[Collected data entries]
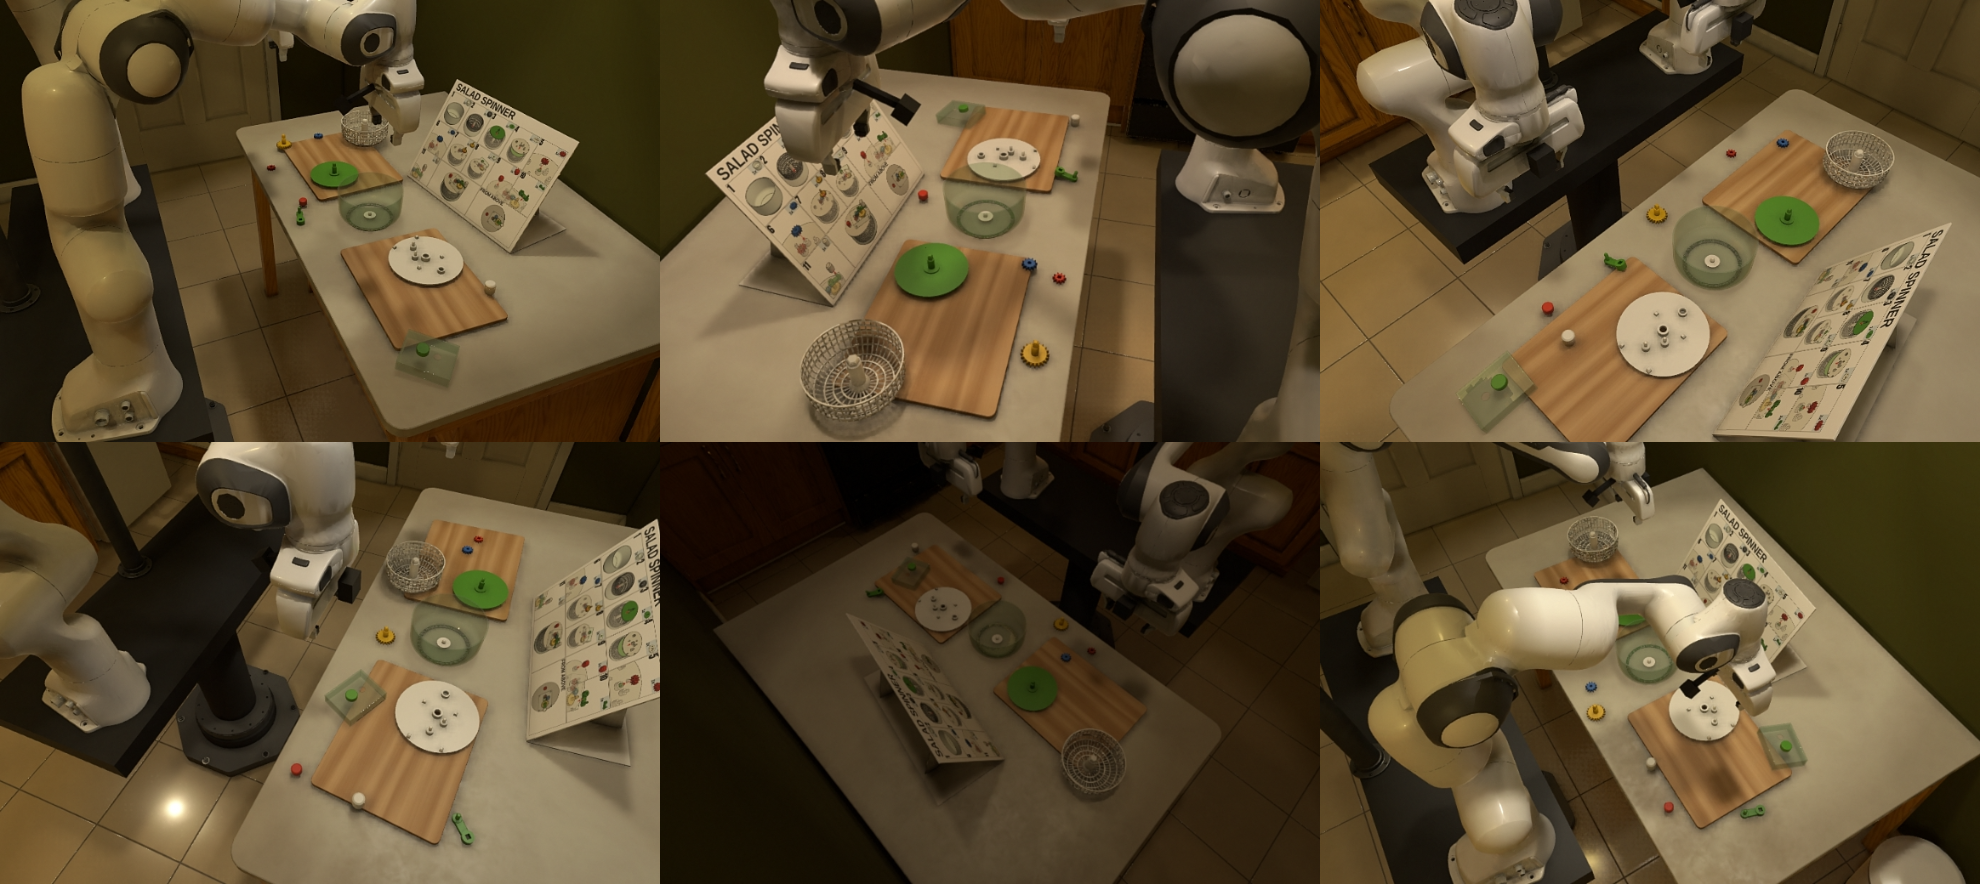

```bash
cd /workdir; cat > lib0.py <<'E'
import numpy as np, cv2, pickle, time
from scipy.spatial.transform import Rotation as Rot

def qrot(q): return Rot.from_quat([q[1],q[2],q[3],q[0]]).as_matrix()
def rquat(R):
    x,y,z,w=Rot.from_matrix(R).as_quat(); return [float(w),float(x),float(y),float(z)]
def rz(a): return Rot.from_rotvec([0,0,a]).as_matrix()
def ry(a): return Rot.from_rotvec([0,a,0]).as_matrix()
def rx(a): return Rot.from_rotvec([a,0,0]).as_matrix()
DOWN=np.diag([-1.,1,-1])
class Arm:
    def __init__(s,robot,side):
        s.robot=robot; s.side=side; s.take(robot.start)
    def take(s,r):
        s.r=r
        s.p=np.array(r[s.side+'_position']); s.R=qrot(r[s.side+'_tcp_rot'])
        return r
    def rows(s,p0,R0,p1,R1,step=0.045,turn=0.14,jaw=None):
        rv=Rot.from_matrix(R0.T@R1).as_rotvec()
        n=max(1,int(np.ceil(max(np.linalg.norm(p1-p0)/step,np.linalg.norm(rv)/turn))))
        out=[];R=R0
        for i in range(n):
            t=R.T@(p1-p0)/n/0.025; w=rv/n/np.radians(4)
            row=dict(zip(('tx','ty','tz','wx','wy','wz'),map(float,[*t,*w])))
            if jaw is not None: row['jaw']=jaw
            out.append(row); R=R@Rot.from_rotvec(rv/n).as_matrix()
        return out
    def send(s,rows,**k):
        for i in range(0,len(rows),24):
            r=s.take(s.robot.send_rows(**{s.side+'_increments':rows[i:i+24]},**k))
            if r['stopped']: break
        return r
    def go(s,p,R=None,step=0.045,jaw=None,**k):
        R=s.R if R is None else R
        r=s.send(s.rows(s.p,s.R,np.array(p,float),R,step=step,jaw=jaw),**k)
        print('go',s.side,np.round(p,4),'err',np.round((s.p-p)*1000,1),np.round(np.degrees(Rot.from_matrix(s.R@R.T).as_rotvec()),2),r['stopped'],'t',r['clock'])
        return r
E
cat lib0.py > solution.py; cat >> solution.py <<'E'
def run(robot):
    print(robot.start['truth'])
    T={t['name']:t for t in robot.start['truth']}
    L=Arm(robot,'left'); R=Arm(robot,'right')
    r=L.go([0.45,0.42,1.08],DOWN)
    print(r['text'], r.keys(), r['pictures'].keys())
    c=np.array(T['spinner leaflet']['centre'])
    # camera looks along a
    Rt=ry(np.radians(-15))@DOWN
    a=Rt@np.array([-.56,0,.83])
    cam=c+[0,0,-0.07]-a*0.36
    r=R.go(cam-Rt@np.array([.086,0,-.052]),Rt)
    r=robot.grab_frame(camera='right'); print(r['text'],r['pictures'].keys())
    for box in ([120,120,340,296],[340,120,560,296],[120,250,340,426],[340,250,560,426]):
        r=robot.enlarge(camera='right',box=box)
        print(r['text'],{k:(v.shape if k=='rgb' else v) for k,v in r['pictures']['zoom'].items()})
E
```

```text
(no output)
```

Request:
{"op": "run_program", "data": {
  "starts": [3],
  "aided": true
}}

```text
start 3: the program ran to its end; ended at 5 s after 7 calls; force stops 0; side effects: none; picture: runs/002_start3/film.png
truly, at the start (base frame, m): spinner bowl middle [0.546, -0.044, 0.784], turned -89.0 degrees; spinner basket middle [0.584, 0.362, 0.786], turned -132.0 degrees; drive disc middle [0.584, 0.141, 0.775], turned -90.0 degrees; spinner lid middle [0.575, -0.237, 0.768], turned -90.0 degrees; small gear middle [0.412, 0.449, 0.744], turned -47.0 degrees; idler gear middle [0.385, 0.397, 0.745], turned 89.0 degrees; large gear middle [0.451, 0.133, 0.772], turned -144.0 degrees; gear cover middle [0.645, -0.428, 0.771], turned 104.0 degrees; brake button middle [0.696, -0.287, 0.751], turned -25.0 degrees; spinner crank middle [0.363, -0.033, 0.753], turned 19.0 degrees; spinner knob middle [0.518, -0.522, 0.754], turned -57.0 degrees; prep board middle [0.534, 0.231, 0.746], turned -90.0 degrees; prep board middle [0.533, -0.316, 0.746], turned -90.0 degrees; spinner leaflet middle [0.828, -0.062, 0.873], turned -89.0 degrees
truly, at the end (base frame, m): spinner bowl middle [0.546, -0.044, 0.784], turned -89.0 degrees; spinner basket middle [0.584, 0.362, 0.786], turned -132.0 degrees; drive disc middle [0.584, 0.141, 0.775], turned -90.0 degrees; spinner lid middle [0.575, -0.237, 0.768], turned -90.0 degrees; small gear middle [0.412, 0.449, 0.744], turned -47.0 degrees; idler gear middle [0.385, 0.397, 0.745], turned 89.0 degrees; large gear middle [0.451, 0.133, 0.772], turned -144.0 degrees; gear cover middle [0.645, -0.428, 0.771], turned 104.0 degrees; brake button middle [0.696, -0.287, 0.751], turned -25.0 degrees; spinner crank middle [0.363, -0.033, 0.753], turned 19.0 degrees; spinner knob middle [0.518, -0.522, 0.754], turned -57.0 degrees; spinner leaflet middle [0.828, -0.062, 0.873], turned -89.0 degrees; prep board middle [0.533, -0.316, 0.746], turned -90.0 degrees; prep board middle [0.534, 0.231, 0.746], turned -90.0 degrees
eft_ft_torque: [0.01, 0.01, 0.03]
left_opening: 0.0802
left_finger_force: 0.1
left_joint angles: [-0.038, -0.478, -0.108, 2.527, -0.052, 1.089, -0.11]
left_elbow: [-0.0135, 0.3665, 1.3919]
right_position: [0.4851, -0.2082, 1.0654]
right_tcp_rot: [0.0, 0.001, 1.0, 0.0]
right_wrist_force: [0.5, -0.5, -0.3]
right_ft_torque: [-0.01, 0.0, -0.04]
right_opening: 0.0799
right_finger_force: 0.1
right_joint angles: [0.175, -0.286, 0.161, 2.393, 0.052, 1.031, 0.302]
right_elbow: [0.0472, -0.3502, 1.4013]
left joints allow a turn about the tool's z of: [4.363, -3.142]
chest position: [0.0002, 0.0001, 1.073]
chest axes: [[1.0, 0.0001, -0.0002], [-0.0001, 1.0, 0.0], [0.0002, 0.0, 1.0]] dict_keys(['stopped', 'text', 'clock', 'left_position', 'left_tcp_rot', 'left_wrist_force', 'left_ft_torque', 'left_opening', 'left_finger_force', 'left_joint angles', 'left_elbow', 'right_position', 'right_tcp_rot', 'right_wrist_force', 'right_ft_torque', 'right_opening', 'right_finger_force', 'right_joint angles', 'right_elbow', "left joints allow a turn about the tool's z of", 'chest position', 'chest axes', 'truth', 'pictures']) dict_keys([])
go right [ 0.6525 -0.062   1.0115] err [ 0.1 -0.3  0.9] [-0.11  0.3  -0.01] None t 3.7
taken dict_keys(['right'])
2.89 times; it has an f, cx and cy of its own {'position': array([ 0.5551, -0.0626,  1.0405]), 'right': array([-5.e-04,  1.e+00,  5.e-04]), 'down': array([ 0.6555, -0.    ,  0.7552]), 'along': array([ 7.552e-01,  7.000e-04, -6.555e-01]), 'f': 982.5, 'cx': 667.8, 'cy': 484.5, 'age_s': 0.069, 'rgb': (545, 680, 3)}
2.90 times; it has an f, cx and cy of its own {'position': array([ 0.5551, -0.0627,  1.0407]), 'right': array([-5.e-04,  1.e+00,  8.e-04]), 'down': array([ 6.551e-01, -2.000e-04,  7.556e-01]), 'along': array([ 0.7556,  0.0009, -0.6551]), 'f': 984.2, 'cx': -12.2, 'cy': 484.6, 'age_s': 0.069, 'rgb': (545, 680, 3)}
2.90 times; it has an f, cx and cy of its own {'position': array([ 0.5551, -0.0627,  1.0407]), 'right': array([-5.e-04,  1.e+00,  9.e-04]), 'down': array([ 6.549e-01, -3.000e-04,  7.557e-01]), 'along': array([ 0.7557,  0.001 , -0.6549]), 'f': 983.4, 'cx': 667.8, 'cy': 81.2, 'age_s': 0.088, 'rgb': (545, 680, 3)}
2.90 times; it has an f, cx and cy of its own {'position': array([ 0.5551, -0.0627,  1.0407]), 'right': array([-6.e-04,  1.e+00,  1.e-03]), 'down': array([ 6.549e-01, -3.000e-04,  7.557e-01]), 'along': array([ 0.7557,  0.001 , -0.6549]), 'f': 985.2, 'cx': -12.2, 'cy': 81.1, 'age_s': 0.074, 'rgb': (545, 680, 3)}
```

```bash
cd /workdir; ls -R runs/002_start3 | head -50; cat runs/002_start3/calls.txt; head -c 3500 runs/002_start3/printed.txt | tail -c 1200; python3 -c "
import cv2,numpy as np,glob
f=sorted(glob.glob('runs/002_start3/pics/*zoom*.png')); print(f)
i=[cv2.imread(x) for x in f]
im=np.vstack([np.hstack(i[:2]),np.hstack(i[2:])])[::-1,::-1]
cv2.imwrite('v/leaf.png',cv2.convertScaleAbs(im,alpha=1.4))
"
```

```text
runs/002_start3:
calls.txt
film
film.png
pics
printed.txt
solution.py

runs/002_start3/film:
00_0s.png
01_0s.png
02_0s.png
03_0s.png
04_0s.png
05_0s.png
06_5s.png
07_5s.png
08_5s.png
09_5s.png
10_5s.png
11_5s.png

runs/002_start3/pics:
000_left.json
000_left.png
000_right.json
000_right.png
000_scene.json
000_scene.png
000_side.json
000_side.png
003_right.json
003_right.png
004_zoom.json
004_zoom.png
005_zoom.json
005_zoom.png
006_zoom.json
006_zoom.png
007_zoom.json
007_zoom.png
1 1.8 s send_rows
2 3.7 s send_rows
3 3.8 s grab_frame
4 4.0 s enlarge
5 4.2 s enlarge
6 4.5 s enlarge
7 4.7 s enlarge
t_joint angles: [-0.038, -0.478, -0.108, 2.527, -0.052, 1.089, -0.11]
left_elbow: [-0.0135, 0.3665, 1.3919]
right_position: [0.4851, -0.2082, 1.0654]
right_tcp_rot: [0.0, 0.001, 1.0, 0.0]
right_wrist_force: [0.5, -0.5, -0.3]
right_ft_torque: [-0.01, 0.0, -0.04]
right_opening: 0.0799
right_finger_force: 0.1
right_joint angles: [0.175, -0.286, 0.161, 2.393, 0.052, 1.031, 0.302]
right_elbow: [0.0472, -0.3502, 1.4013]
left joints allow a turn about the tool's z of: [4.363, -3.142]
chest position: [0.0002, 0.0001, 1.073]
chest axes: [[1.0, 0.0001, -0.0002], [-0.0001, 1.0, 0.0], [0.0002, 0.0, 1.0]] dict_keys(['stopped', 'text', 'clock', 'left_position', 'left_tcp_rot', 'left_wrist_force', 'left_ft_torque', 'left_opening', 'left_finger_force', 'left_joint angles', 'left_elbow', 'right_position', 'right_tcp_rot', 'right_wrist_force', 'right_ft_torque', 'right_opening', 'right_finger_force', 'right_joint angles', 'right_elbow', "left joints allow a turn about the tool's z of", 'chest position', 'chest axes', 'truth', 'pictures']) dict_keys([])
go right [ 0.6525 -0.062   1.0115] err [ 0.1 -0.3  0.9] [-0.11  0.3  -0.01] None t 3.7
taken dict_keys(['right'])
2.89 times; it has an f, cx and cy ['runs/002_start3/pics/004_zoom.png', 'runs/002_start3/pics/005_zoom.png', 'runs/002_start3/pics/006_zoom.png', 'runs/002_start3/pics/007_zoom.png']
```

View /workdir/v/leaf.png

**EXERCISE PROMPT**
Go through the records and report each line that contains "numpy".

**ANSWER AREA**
import numpy as np, cv2, pickle, time
import cv2,numpy as np,glob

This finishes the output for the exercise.